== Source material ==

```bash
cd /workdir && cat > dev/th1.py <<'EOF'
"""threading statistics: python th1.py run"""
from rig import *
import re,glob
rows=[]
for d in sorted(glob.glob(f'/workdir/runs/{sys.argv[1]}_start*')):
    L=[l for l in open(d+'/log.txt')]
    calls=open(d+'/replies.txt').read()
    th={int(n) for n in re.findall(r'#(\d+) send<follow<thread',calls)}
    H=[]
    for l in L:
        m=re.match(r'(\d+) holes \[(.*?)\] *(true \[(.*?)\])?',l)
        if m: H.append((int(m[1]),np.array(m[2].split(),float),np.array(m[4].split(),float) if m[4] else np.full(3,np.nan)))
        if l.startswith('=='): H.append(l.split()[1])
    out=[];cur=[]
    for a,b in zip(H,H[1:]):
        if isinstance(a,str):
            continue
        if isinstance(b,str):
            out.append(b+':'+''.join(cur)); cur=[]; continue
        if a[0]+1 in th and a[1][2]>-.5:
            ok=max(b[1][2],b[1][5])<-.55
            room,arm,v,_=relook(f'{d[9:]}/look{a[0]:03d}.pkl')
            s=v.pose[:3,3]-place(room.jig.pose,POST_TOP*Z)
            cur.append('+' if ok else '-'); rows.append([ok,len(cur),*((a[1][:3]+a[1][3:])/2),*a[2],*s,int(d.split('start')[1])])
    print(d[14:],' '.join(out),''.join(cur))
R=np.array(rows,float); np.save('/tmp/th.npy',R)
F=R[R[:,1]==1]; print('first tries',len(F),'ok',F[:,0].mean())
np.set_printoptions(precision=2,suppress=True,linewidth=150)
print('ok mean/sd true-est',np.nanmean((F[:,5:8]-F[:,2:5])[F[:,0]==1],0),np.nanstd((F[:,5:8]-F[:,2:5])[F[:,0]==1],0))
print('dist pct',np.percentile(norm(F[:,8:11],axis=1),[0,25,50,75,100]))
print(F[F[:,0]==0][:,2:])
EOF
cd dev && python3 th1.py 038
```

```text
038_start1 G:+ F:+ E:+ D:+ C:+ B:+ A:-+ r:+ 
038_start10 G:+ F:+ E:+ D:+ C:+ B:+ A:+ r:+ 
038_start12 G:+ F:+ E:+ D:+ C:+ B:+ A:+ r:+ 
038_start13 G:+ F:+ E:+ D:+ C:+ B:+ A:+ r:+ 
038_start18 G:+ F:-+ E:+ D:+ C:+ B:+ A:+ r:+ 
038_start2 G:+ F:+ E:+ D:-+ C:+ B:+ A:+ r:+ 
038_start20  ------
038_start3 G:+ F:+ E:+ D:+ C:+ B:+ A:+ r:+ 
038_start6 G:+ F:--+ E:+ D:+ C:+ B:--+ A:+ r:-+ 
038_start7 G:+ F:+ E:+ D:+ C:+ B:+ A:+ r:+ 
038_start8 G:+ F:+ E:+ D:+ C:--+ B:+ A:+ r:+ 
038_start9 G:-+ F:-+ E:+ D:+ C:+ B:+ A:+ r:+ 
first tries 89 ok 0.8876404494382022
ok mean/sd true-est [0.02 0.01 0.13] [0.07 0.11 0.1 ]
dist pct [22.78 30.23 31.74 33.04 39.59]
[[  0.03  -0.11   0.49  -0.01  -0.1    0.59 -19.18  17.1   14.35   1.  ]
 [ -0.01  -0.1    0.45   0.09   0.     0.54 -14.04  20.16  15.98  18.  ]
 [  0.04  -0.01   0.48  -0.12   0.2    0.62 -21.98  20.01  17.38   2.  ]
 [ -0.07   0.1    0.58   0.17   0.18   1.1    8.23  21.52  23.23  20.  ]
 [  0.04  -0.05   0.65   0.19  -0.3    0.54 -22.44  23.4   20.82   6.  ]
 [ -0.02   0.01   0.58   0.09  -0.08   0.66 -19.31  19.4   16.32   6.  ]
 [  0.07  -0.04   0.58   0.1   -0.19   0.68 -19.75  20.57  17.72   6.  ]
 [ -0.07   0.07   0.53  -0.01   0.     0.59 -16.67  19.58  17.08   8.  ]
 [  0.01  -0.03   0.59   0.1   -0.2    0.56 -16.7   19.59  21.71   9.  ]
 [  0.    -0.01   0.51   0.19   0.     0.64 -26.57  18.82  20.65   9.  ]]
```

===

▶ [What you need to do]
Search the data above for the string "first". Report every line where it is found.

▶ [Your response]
F=R[R[:,1]==1]; print('first tries',len(F),'ok',F[:,0].mean())
first tries 89 ok 0.8876404494382022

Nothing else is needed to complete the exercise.